Groups circulating ballot petitions, acting on the advice of county
and state election officials, gathered enough signatures to equal 10
percent of the number of voters who went to the polls in 2002, a
non-presidential year with low turnout.

After the different groups turned in their signatures, petitioners
were told they needed signatures from 10 percent of the number who
voted in the 2004 presidential, the first post-World War II election
that showed a substantial gain in voter turnout. That torpedoed every
successful petition. The groups circulating ballot petitions called it
a case of changing the rules after the game was played. Bruce Mirkin
of MPP said telling the signature gatherers to collect one number of
signatures before the election and then changing it to a different
number afterward breaches the nation's basic law.

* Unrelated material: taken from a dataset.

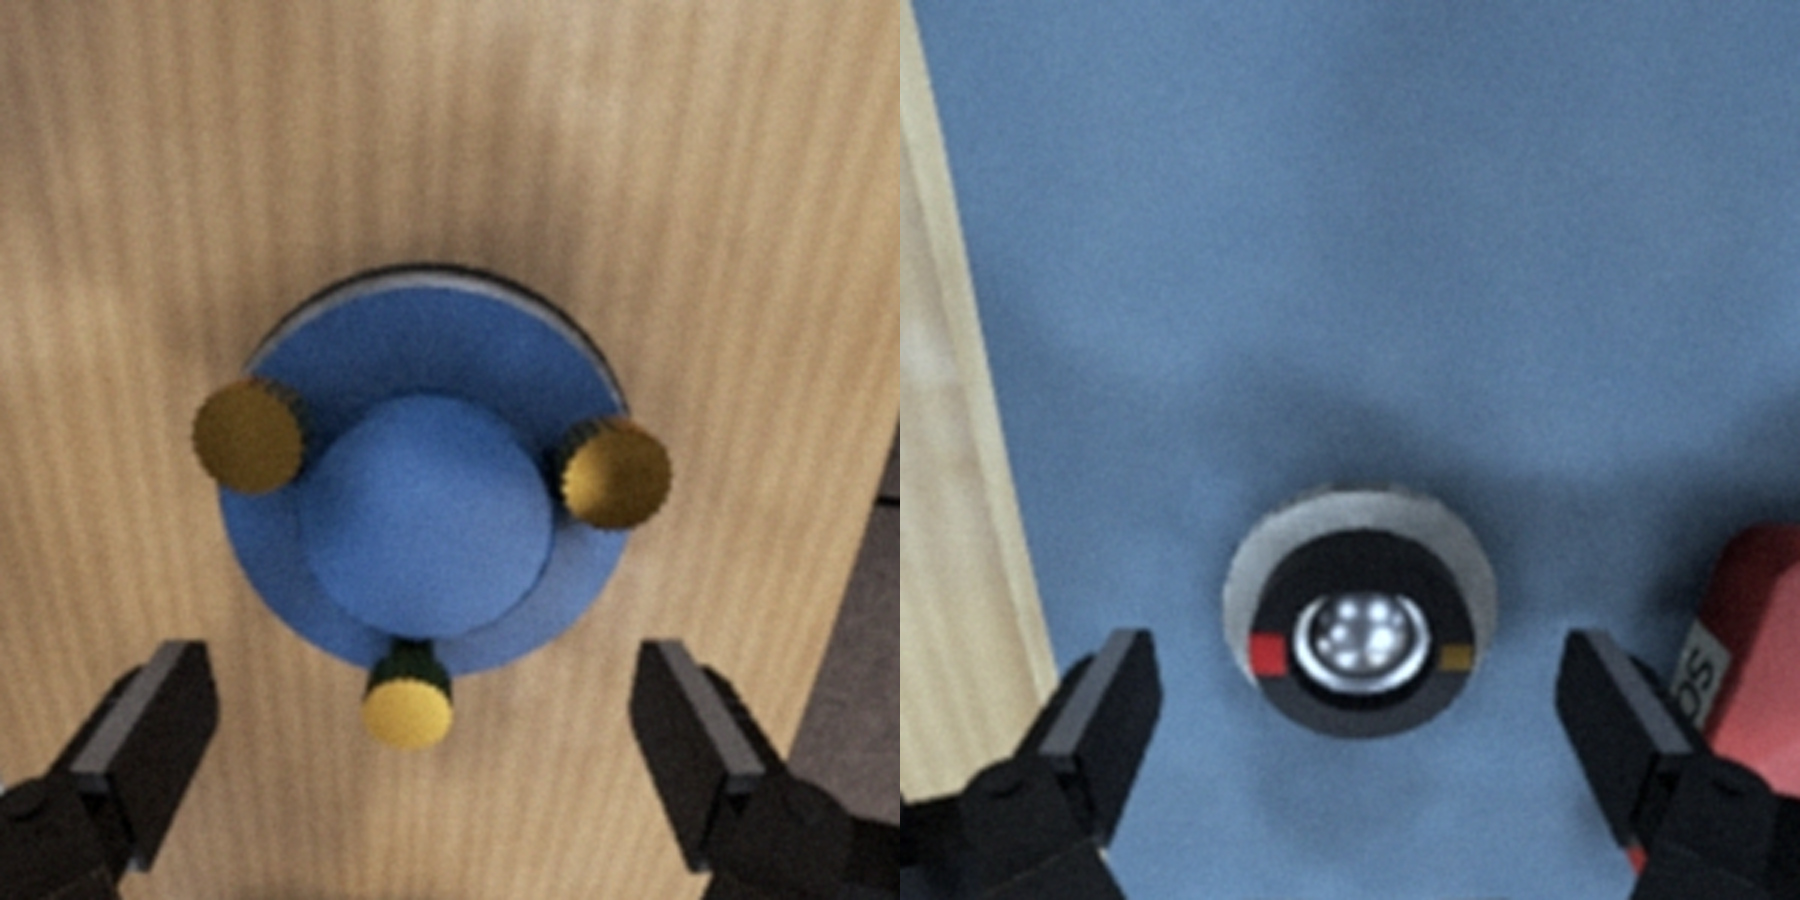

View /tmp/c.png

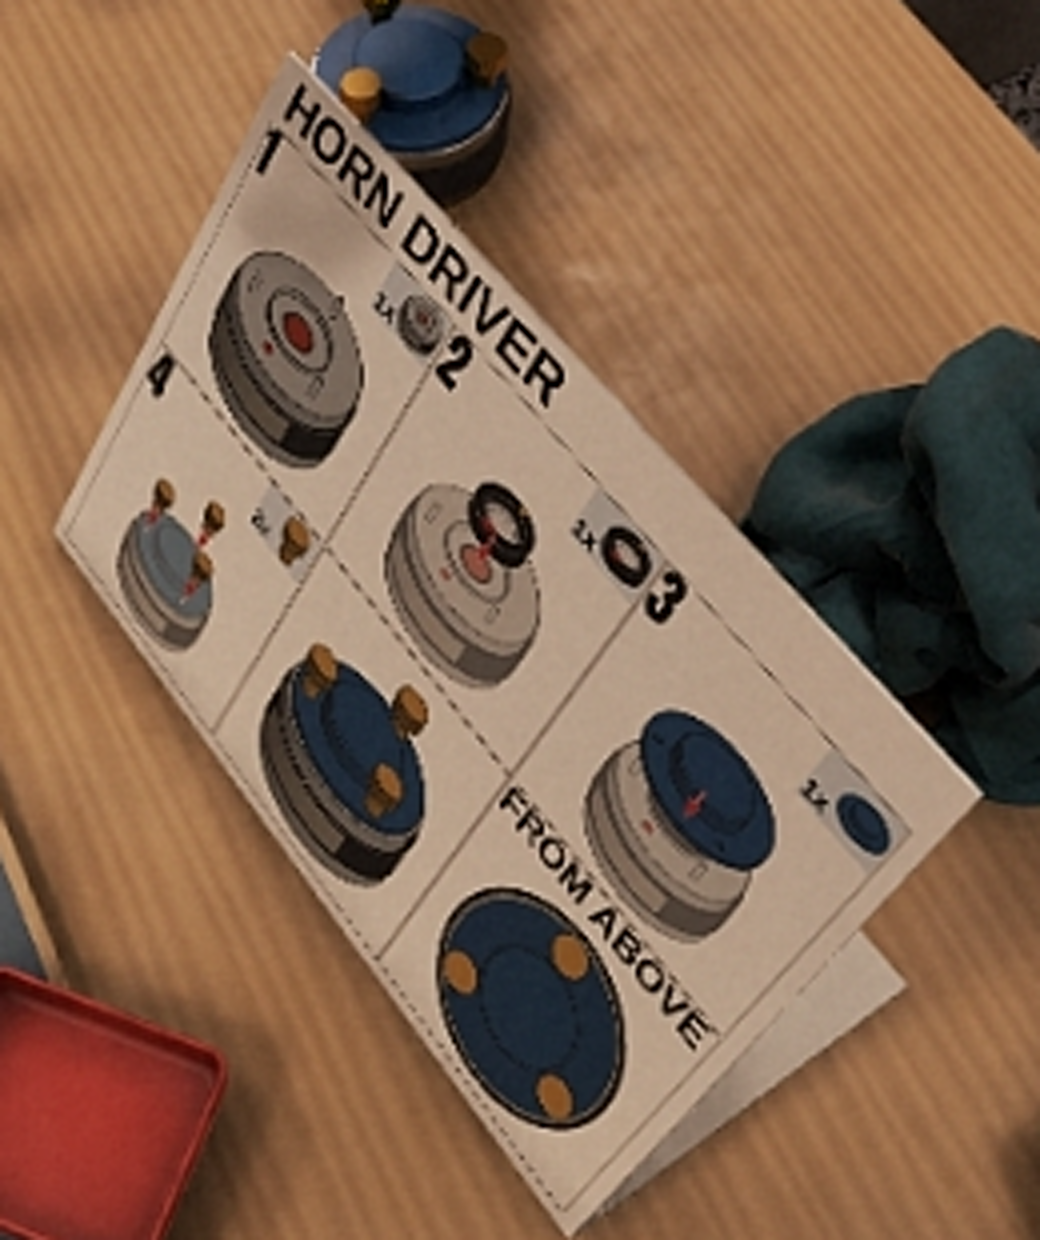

"The unannounced and arbitrary changes to what had been established
election procedures clearly violate the due-process clause of the 13th
Amendment, which is one of the hearts of the legal argument. ... [T]he
reasoning was conjured up to match the result they wanted. A
reasonable mind would suspect that."

The marijuana advocates especially object to the position taken by the
Attorney General's Office that a petition is not filed when it's
filed. The AG says it's filed not when it is handed over the counter
to county clerks but when election officials have validated all the
signatures and certified the petition.

That would mean, Mirken says, that if the petitioners had turned in
their petitions before the 2004 election, they would still have had to
comply with a "turnout standard of an election that hadn't taken place
yet."

Other ballot petitions disqualified because of the revised standards
for signatures included anti-tobacco measures, and at least one of the
groups sponsoring those measures is also going to court to get its
petition on the ballot.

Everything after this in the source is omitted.